"Alanbrooke," wrote General MacArthur, "is undoubtedly the greatest
soldier that England has produced since Wellington." He fought with the
artillery in the First World War, had a brilliant career as a peacetime
soldier, and conducted his Corps with exemplary calm and courage in the
retreat to Dunkirk. In November 1941 Churchill selected him as Chief of
the Imperial General Staff, and from that moment he became indispensable
in Whitehall, the one man who could never be spared for the more
spectacular feats of war on the battlefield which he longed to
undertake.
Alanbrooke was the master strategist of the British military effort. His
partnership with Churchill--the statesman's imagination and inspired
energy perfectly complementing the soldier's clarity of mind and
unflinching realism--was often turbulent, yet endlessly fruitful.

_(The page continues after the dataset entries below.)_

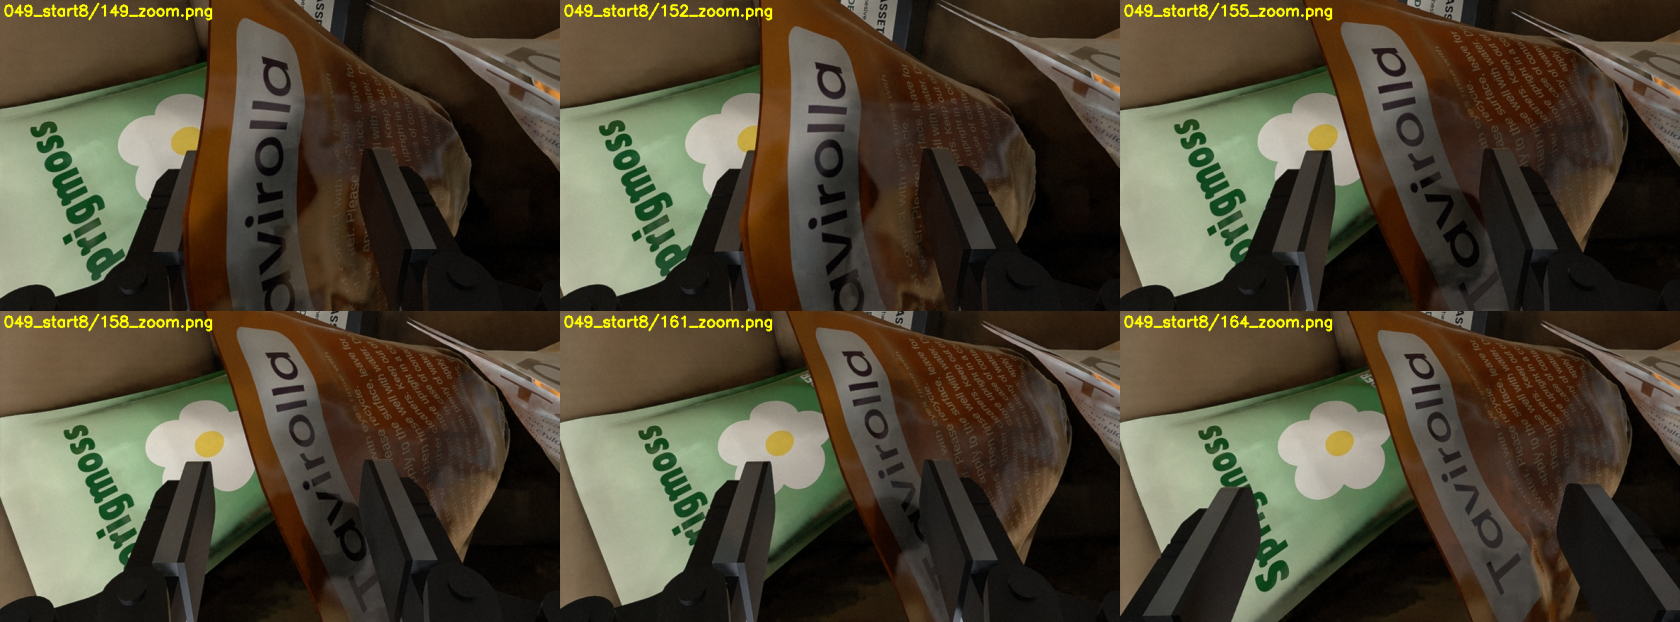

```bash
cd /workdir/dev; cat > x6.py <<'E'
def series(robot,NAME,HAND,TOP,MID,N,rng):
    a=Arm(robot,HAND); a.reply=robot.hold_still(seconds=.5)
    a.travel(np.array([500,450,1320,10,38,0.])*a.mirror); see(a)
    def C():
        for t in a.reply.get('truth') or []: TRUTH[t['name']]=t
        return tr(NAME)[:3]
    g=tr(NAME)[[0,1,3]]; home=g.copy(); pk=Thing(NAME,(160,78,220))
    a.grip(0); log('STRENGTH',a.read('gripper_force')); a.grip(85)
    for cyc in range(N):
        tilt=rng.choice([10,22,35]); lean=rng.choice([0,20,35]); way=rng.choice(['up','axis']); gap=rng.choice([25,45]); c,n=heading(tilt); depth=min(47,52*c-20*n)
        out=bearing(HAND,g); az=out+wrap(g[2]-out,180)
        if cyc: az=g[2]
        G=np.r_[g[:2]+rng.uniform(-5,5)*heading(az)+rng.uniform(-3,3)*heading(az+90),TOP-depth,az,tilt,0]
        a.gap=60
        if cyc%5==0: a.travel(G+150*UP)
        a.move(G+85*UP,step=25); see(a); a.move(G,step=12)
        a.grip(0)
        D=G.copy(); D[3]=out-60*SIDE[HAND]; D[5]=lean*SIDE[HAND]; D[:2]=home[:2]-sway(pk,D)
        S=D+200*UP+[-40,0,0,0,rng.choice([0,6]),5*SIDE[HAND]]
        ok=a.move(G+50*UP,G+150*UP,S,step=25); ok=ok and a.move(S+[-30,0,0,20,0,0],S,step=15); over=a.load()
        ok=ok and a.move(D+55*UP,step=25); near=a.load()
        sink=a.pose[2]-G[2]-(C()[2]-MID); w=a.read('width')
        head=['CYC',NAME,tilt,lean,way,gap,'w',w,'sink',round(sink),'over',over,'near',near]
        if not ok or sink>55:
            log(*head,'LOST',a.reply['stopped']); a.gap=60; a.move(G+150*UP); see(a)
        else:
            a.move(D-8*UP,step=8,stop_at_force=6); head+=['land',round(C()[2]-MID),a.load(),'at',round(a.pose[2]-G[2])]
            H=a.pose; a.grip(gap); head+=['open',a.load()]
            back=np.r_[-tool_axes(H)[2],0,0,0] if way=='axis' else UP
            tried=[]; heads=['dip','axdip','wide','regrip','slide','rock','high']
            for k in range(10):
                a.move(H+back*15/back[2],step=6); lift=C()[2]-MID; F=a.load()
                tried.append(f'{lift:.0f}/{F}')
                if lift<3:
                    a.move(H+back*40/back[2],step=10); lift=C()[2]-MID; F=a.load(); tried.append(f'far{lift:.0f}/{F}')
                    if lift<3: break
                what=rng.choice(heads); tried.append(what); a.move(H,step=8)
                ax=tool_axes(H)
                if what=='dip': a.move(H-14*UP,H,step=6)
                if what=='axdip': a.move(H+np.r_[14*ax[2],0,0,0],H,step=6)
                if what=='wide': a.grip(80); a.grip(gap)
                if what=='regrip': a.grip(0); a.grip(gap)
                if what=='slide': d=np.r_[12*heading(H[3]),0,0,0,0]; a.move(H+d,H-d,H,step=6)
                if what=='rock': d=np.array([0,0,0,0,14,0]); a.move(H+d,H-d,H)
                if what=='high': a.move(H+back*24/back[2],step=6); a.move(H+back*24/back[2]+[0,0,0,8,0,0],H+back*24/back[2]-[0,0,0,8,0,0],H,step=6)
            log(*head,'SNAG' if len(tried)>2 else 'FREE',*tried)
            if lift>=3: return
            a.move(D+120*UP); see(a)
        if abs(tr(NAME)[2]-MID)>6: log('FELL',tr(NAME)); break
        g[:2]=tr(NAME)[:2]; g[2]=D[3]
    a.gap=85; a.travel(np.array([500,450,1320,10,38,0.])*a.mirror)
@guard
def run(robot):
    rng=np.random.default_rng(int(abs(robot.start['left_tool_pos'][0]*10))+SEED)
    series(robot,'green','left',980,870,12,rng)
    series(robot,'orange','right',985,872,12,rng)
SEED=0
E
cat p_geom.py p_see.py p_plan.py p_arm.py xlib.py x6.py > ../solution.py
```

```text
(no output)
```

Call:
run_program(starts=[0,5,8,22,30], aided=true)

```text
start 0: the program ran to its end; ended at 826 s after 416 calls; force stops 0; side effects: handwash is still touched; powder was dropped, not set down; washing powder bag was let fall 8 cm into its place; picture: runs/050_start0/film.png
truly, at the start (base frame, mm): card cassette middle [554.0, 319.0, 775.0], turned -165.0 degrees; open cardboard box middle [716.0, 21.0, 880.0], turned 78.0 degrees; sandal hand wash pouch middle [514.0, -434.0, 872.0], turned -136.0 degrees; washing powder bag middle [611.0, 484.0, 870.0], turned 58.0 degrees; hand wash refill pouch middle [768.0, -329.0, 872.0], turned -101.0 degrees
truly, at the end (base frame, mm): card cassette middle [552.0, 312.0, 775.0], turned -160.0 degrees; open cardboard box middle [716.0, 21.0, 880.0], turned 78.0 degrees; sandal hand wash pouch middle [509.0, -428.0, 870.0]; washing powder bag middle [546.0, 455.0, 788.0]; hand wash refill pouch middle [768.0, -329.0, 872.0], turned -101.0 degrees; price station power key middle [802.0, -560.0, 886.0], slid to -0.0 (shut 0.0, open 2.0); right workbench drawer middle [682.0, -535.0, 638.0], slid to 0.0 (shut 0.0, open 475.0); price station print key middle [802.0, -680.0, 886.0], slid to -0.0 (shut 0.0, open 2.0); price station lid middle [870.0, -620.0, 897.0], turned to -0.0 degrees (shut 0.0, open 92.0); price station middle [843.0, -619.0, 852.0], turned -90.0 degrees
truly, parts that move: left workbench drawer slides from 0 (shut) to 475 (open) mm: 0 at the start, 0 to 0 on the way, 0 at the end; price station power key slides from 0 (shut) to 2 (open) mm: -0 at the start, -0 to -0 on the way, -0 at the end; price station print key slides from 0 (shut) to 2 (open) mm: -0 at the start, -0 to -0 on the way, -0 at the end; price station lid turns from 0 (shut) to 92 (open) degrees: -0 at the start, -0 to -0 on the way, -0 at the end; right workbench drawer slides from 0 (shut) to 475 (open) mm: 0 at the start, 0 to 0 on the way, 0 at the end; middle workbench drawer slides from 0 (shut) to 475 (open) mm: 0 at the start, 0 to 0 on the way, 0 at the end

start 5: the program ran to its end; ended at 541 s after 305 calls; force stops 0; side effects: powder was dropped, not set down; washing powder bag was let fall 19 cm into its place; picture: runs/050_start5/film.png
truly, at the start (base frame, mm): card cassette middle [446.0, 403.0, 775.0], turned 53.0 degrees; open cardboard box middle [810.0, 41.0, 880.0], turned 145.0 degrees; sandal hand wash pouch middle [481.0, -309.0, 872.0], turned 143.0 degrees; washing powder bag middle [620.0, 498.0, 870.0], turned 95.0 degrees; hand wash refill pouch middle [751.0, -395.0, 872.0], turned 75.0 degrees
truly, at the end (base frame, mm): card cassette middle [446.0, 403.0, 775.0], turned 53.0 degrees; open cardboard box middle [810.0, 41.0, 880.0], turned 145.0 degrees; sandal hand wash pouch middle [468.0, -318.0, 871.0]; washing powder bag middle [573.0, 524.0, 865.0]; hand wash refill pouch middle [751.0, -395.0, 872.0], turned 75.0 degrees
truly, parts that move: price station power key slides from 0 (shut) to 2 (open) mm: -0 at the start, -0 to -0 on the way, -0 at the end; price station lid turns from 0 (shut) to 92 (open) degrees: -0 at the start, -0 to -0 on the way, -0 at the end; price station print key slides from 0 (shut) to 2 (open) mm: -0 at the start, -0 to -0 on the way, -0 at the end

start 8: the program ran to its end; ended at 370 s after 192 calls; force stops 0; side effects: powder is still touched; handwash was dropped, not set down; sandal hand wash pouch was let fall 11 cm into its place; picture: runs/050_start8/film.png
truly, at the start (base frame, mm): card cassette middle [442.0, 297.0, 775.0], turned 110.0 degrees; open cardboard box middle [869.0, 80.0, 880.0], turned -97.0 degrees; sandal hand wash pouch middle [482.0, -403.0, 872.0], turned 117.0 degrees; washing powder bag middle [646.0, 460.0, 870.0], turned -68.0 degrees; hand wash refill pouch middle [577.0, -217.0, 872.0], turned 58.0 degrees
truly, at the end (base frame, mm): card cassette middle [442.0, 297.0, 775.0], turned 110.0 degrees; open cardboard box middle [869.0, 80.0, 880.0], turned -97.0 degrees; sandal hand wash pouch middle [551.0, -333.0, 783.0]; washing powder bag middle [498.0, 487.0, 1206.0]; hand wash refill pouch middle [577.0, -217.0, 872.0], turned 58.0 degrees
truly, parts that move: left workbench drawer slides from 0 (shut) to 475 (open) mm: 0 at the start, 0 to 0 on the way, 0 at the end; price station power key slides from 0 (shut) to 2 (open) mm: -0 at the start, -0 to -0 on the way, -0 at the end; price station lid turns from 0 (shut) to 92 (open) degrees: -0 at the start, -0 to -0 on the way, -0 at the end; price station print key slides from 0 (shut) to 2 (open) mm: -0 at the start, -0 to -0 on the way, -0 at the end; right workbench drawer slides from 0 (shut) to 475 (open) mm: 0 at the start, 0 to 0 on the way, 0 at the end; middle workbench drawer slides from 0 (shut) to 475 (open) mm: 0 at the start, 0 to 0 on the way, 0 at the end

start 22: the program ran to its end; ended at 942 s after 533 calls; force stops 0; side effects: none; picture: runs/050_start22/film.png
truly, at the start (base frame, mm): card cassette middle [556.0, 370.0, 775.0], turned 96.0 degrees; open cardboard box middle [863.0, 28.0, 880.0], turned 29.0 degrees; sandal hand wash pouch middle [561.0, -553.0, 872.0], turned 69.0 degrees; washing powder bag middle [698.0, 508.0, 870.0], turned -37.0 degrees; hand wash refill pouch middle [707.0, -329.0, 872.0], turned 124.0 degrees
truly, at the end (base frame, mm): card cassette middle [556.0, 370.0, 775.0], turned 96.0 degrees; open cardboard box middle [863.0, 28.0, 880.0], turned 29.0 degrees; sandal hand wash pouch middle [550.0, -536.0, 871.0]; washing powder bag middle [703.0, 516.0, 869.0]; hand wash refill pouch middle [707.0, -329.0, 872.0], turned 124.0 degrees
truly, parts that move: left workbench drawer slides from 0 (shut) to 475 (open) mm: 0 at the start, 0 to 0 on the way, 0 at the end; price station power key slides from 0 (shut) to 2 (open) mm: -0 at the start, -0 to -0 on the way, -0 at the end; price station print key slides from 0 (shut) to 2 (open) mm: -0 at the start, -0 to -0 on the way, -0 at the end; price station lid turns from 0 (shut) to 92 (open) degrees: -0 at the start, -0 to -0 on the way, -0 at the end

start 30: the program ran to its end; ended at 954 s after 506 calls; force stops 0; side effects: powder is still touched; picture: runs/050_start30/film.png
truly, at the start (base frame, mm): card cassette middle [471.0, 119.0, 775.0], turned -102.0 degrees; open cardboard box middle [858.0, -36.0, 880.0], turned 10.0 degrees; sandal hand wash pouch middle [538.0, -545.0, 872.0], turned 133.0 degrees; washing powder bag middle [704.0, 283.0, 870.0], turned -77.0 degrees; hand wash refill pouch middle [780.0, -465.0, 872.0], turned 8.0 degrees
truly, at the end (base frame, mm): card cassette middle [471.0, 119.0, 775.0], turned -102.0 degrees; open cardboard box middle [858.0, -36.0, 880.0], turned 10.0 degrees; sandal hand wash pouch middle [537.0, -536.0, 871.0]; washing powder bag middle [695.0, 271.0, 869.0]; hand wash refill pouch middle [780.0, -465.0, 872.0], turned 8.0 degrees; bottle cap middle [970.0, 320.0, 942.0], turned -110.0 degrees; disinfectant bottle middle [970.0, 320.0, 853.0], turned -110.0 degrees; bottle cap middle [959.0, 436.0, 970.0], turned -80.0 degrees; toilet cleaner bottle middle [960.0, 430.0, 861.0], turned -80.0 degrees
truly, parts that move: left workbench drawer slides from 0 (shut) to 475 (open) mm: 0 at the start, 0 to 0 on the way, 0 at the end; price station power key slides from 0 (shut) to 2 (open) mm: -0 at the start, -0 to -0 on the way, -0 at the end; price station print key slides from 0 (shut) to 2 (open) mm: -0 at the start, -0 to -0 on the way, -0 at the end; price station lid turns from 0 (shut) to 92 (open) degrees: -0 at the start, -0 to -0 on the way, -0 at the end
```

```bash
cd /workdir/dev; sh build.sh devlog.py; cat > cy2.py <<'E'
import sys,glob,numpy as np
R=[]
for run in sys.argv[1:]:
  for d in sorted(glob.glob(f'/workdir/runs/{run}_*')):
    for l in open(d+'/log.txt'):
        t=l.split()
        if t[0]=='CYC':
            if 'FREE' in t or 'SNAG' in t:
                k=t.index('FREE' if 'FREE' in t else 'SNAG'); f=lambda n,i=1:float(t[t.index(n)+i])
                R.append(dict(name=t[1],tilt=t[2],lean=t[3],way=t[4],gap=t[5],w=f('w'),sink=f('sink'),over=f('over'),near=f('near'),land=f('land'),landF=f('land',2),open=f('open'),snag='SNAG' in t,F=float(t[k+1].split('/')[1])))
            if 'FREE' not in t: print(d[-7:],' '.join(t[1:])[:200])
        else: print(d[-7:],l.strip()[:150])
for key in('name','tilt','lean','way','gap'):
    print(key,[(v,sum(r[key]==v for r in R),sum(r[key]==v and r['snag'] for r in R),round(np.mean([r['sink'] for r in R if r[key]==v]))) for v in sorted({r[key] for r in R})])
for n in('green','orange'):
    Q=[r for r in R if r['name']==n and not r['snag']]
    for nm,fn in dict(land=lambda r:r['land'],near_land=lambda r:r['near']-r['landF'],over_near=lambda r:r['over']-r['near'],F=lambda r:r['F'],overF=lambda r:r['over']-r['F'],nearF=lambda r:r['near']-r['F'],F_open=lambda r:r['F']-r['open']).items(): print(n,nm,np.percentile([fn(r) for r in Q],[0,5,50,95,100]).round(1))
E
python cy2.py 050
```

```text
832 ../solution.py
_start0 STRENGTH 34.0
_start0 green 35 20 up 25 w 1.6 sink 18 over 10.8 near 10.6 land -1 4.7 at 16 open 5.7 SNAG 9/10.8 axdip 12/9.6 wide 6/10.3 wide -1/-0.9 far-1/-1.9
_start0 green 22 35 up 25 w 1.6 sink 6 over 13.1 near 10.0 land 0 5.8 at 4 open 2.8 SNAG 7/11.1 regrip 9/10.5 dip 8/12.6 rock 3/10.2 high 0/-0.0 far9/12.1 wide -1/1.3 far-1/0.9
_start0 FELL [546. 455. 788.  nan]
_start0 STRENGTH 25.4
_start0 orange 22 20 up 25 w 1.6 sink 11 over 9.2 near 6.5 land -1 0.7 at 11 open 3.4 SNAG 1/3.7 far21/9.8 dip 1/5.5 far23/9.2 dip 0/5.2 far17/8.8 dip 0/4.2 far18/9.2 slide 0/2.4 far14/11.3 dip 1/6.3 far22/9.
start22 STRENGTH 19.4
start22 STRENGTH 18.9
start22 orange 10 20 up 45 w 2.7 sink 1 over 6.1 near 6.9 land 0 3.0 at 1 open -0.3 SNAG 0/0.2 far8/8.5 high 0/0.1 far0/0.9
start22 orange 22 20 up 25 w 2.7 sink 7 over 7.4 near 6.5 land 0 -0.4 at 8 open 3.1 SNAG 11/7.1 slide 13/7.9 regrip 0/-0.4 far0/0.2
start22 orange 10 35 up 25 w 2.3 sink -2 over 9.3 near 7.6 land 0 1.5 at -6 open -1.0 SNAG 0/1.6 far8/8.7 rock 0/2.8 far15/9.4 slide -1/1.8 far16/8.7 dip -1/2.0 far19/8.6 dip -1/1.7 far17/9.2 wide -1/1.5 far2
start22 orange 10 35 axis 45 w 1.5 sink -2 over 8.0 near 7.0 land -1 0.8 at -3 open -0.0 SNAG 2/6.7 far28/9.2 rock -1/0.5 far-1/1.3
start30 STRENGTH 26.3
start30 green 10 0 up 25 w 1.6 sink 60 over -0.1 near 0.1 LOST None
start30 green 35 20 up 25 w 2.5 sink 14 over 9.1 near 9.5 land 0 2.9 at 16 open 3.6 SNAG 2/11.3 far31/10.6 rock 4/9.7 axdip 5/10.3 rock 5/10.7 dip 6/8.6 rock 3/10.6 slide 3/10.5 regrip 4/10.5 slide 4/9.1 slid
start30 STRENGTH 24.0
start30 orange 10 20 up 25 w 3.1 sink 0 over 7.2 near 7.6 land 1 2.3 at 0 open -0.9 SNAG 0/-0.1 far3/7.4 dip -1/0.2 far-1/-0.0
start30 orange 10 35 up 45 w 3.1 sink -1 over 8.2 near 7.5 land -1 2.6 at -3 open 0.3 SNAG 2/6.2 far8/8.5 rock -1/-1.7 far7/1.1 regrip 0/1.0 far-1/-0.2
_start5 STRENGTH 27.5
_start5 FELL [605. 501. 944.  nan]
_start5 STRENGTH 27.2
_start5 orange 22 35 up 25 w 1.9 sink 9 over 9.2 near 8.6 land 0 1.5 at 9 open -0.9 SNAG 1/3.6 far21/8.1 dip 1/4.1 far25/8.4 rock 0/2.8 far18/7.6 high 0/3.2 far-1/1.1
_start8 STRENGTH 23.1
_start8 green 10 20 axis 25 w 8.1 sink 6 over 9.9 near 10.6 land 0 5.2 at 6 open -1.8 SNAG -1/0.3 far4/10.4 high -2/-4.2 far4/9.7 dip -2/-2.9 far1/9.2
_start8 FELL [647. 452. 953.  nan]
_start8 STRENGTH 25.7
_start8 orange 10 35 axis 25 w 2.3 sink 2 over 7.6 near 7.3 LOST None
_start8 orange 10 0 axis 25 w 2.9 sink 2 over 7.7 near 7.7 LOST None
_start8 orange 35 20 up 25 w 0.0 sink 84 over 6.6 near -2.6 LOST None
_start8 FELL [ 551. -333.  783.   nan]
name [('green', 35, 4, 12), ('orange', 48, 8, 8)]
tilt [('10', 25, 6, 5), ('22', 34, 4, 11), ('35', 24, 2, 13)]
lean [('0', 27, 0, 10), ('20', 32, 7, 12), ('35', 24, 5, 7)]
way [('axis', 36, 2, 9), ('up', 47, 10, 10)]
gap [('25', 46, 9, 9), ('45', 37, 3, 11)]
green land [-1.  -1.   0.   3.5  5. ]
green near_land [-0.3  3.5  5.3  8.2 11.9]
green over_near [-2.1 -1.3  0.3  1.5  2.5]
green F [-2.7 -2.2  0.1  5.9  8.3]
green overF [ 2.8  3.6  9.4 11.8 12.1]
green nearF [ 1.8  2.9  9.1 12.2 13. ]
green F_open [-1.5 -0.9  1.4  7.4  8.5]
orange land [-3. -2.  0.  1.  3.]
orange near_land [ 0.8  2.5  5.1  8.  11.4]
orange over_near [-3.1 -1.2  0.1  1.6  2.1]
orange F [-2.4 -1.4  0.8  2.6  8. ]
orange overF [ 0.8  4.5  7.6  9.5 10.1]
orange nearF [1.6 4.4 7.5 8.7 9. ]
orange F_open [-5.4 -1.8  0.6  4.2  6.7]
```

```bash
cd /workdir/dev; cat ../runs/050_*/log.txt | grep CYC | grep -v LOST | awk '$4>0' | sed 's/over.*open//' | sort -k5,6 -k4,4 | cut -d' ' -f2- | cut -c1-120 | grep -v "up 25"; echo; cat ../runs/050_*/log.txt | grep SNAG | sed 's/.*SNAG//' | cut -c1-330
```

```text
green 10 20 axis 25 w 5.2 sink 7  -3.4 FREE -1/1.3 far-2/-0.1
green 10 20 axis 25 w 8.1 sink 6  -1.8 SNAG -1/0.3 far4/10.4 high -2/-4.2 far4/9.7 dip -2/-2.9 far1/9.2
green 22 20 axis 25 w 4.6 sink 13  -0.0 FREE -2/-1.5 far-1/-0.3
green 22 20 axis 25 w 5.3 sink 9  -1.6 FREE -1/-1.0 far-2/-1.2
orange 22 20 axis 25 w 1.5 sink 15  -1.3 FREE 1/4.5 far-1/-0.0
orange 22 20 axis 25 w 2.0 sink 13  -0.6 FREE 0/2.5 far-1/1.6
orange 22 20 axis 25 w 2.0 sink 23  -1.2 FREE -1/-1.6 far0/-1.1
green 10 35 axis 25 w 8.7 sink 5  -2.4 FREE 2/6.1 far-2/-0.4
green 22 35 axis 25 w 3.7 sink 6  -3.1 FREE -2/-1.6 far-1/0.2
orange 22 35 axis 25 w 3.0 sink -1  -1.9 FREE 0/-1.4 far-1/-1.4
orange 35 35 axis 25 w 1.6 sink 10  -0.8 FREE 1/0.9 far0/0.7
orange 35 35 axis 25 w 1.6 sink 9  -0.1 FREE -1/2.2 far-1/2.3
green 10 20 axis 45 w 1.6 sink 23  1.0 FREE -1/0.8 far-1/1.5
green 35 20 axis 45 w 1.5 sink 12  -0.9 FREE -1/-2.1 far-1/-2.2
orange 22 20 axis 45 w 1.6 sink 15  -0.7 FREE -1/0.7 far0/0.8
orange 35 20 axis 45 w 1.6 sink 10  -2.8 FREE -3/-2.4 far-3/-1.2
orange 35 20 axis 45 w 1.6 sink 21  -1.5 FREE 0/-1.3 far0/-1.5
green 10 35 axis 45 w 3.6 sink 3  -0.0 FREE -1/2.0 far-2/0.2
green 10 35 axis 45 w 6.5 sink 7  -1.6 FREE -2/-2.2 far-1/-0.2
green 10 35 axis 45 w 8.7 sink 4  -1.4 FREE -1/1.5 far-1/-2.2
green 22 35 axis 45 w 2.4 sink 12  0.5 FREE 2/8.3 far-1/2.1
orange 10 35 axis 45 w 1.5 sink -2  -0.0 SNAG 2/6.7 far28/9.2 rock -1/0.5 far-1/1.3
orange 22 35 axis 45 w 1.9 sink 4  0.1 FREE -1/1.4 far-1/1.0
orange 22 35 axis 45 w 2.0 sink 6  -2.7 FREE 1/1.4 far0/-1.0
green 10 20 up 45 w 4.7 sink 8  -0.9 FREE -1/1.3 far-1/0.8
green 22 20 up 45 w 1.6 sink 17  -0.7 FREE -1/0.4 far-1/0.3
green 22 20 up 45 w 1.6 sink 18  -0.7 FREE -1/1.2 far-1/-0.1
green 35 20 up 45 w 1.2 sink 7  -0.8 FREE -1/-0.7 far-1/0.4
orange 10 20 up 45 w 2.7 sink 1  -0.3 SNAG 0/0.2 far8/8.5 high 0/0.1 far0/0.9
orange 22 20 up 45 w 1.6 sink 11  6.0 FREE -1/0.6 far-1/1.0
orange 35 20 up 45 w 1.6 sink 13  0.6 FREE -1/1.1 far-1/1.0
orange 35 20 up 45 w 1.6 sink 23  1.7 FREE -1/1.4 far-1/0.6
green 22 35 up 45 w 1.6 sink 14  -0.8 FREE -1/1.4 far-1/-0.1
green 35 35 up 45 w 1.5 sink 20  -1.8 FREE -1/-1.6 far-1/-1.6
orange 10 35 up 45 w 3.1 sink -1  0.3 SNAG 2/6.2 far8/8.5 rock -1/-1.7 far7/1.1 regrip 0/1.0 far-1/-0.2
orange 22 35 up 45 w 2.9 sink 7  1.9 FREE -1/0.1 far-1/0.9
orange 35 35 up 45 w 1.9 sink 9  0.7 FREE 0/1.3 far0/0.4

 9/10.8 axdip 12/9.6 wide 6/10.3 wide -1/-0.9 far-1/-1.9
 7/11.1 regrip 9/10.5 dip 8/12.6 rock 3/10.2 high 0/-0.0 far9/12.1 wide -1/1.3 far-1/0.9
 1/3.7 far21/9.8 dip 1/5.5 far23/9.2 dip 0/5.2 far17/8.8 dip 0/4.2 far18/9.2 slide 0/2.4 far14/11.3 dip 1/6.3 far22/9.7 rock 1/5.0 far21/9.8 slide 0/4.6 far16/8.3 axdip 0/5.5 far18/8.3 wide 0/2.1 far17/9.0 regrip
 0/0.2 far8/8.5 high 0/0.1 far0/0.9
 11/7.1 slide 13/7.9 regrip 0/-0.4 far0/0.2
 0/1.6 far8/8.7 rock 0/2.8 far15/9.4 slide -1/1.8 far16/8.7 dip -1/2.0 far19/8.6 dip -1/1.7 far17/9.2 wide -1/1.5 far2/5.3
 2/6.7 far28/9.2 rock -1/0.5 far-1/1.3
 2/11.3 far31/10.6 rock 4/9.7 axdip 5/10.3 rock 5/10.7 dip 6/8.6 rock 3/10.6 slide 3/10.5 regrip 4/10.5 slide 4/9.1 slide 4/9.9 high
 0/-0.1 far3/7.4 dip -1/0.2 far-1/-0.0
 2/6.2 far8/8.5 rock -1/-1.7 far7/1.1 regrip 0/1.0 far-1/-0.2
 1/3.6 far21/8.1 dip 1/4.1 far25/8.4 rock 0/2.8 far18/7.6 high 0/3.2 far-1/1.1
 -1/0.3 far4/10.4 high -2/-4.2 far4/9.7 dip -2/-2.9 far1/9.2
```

Under
his chairmanship the Chiefs of Staff became the most efficient machine
for the conduct of war which Britain, perhaps the world, had ever seen.
His influence in the shaping of global strategy was immeasurable.
Born the son of Brigadier The Honourable William Fraser (1890-1964) DSO
MC, who had been the military attache in Paris when the Second World War
begun, David Fraser was educated at Eton College and Christ Church
College, Oxford. He left school to enlist at earliest opportunity after
the Second World War begun, and joined his father's regiment, the
Grenadier Guards in 1940, serving for much of the War with the Guards
Armoured Division, later in North West Europe, ending the war in the
rank of Major. He was appointed General Officer Commanding 4th Division
in 1969, Assistant Chief of Defence Staff (Policy) in 1971 and Vice
Chief of the Imperial General Staff in 1973. He went on to be British
Military Representative to NATO in 1975, and Commandant of the Royal
College of Defence Studies in 1977 before retiring in 1980.